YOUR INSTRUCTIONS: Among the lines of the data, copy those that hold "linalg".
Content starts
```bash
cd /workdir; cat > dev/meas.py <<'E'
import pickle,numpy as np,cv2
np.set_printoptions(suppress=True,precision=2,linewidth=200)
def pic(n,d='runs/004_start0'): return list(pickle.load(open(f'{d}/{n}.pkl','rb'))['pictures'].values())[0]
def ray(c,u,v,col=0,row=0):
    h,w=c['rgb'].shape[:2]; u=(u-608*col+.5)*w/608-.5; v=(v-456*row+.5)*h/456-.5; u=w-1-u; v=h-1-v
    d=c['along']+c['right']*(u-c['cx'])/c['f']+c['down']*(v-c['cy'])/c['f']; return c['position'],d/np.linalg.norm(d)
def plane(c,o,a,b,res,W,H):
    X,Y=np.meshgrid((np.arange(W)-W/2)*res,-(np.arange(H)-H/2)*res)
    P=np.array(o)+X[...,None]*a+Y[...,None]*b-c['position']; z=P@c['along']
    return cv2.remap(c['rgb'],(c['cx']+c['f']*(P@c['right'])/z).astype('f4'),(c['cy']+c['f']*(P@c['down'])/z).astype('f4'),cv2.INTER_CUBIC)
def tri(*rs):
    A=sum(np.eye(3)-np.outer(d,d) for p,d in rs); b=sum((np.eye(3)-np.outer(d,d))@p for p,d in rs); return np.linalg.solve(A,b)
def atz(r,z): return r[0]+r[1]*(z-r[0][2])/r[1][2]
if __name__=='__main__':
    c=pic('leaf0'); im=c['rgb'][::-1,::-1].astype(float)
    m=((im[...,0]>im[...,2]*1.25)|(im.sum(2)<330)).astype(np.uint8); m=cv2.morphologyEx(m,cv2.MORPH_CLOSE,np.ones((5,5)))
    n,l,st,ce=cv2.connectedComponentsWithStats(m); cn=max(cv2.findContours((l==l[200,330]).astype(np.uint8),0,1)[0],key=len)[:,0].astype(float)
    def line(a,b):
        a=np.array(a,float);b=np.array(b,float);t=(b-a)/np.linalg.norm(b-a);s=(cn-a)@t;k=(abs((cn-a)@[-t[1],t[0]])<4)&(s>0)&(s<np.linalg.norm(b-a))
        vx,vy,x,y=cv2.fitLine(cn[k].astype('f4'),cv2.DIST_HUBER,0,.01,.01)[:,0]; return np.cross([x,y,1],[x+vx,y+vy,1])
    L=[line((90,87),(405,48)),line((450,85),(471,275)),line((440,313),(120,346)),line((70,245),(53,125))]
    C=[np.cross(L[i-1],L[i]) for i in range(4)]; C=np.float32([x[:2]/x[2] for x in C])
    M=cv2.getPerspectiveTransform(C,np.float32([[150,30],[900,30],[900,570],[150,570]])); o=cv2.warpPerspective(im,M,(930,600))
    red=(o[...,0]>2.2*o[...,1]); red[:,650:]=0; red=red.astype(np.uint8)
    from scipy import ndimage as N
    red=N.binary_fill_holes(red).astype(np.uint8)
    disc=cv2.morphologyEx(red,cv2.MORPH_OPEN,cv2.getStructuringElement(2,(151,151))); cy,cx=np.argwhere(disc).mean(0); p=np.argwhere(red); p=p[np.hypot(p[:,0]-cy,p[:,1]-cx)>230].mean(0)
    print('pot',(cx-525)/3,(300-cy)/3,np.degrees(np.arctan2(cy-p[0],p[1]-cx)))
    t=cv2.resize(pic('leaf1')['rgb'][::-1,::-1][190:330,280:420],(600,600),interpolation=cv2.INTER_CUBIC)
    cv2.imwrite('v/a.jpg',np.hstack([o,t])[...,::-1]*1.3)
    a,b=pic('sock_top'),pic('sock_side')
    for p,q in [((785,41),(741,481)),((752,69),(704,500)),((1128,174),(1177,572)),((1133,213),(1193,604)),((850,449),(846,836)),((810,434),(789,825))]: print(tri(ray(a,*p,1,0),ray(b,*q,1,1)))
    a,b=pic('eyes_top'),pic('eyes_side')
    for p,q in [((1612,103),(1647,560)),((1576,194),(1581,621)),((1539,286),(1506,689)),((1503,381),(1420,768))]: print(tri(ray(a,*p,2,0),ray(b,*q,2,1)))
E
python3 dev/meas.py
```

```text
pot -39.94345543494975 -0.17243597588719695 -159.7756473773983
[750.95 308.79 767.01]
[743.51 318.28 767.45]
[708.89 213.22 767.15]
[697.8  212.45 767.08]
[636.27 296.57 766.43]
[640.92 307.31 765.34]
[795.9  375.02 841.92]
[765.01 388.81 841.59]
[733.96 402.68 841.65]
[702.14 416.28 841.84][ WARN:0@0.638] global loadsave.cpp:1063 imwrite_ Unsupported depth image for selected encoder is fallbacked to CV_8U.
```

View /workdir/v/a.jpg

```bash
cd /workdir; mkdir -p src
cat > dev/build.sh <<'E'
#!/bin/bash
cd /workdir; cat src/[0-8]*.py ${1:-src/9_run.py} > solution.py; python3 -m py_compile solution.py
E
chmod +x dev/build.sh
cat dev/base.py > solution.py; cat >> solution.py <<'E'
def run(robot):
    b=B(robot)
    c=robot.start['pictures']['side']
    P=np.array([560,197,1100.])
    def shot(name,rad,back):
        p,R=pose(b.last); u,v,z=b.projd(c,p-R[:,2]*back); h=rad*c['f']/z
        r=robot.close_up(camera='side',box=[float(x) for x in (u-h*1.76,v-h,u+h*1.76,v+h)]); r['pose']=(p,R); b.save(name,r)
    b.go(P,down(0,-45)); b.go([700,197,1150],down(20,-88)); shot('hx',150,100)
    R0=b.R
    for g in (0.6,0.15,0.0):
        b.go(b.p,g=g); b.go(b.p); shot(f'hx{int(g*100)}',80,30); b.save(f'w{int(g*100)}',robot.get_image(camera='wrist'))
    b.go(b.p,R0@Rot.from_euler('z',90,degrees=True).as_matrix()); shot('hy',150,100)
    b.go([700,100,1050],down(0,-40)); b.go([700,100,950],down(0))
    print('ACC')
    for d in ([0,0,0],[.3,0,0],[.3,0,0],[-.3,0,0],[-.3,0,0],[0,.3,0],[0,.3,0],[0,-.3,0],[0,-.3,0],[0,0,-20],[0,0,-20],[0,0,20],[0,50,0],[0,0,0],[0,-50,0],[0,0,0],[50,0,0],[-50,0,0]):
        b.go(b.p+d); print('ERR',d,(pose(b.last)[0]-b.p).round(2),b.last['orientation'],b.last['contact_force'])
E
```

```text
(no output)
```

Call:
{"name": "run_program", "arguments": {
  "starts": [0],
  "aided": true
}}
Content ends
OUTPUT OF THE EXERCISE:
    d=c['along']+c['right']*(u-c['cx'])/c['f']+c['down']*(v-c['cy'])/c['f']; return c['position'],d/np.linalg.norm(d)
    A=sum(np.eye(3)-np.outer(d,d) for p,d in rs); b=sum((np.eye(3)-np.outer(d,d))@p for p,d in rs); return np.linalg.solve(A,b)
        a=np.array(a,float);b=np.array(b,float);t=(b-a)/np.linalg.norm(b-a);s=(cn-a)@t;k=(abs((cn-a)@[-t[1],t[0]])<4)&(s>0)&(s<np.linalg.norm(b-a))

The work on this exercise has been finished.